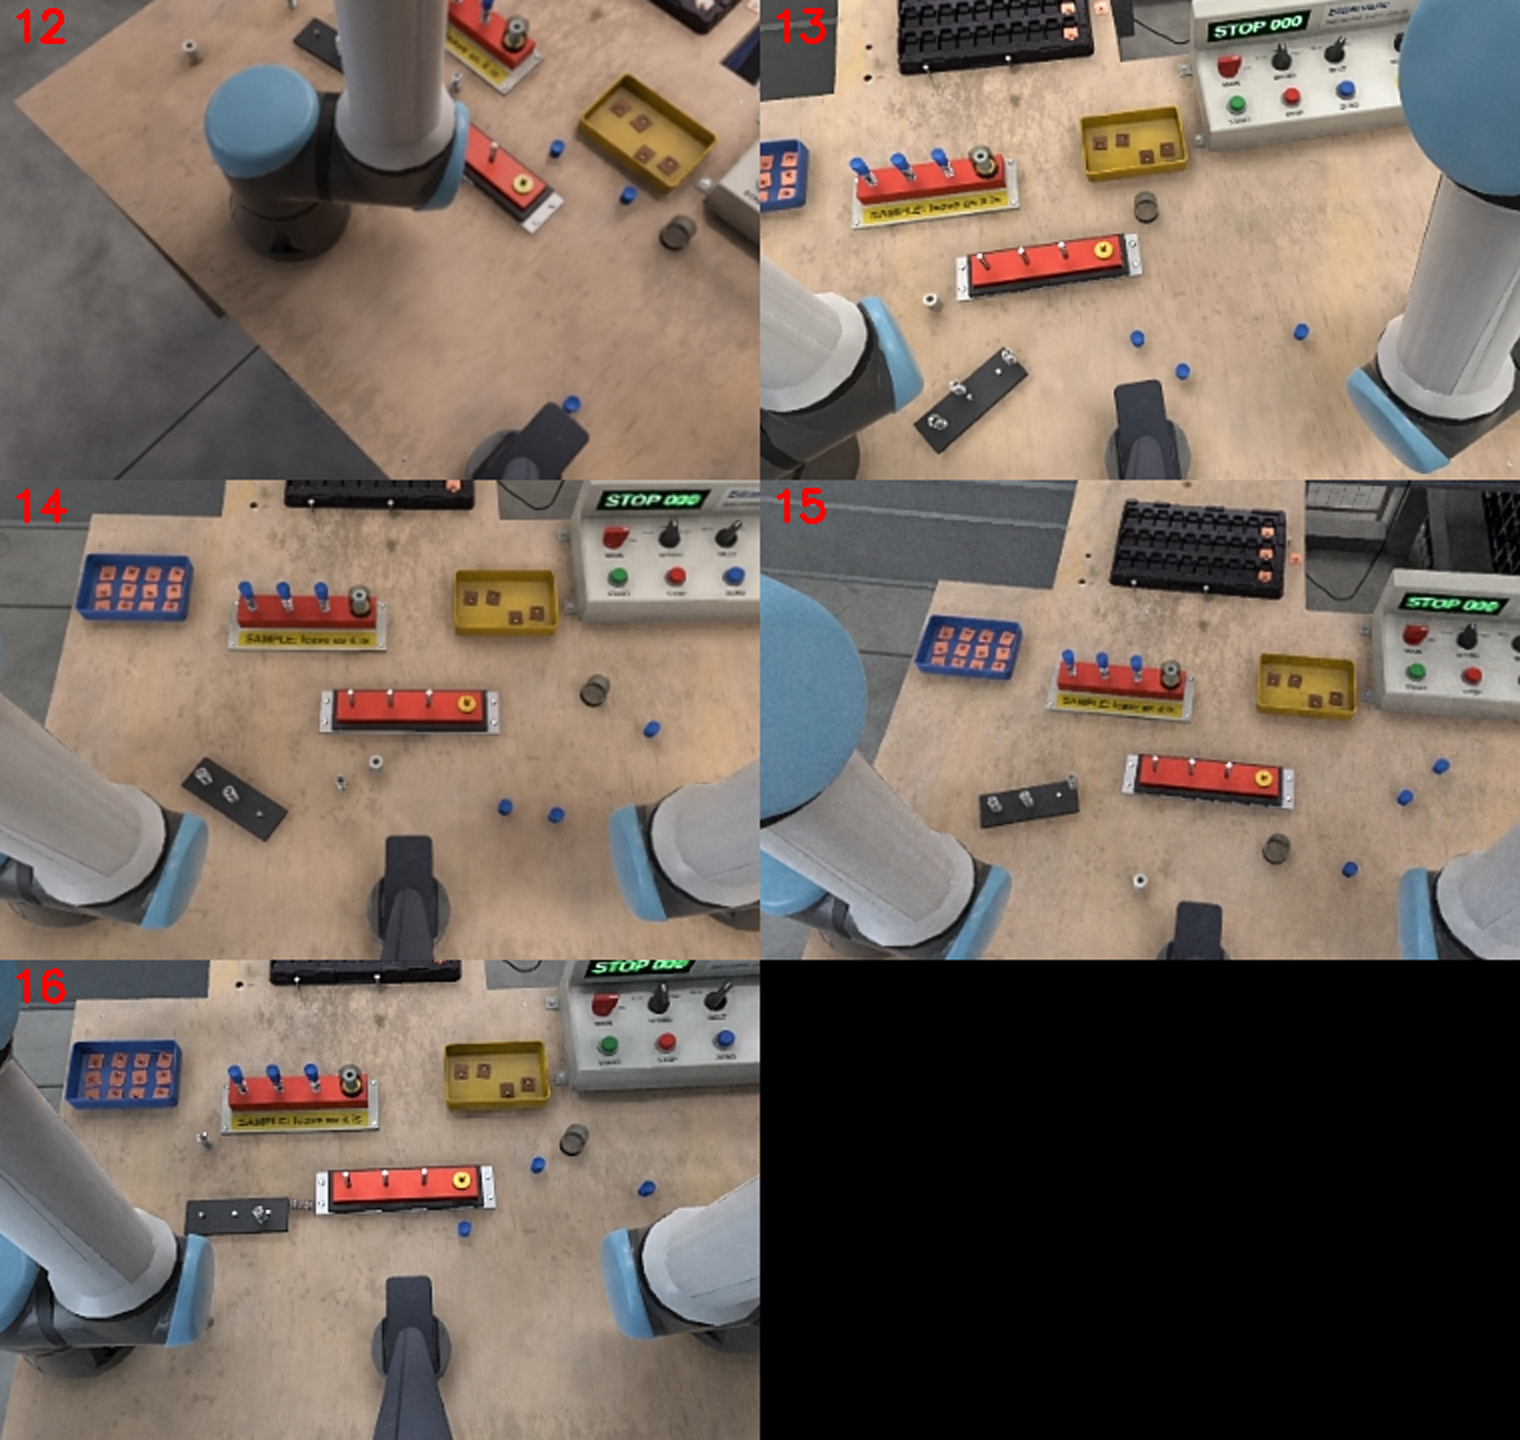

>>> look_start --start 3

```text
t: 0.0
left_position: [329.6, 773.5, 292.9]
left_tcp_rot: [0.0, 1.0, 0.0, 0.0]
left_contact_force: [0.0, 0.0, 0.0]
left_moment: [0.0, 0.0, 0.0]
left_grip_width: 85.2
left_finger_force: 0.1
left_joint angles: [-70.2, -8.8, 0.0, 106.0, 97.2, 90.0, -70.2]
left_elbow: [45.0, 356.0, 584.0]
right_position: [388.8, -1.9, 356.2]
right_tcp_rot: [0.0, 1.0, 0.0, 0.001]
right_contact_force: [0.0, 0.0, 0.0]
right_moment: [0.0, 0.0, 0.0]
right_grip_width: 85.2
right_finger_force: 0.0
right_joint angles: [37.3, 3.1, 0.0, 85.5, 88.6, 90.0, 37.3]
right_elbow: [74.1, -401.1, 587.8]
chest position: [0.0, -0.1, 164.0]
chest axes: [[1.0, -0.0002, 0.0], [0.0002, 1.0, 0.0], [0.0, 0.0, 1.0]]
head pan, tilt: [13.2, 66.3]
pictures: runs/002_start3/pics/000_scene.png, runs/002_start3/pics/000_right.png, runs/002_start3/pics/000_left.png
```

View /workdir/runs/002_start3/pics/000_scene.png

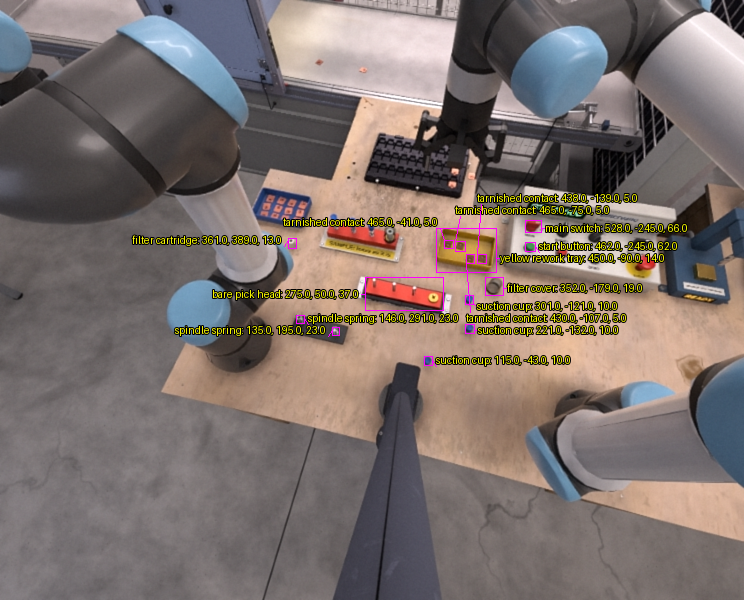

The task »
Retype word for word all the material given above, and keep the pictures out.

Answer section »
>>> look_start --start 3

```text
t: 0.0
left_position: [329.6, 773.5, 292.9]
left_tcp_rot: [0.0, 1.0, 0.0, 0.0]
left_contact_force: [0.0, 0.0, 0.0]
left_moment: [0.0, 0.0, 0.0]
left_grip_width: 85.2
left_finger_force: 0.1
left_joint angles: [-70.2, -8.8, 0.0, 106.0, 97.2, 90.0, -70.2]
left_elbow: [45.0, 356.0, 584.0]
right_position: [388.8, -1.9, 356.2]
right_tcp_rot: [0.0, 1.0, 0.0, 0.001]
right_contact_force: [0.0, 0.0, 0.0]
right_moment: [0.0, 0.0, 0.0]
right_grip_width: 85.2
right_finger_force: 0.0
right_joint angles: [37.3, 3.1, 0.0, 85.5, 88.6, 90.0, 37.3]
right_elbow: [74.1, -401.1, 587.8]
chest position: [0.0, -0.1, 164.0]
chest axes: [[1.0, -0.0002, 0.0], [0.0002, 1.0, 0.0], [0.0, 0.0, 1.0]]
head pan, tilt: [13.2, 66.3]
pictures: runs/002_start3/pics/000_scene.png, runs/002_start3/pics/000_right.png, runs/002_start3/pics/000_left.png
```

View /workdir/runs/002_start3/pics/000_scene.png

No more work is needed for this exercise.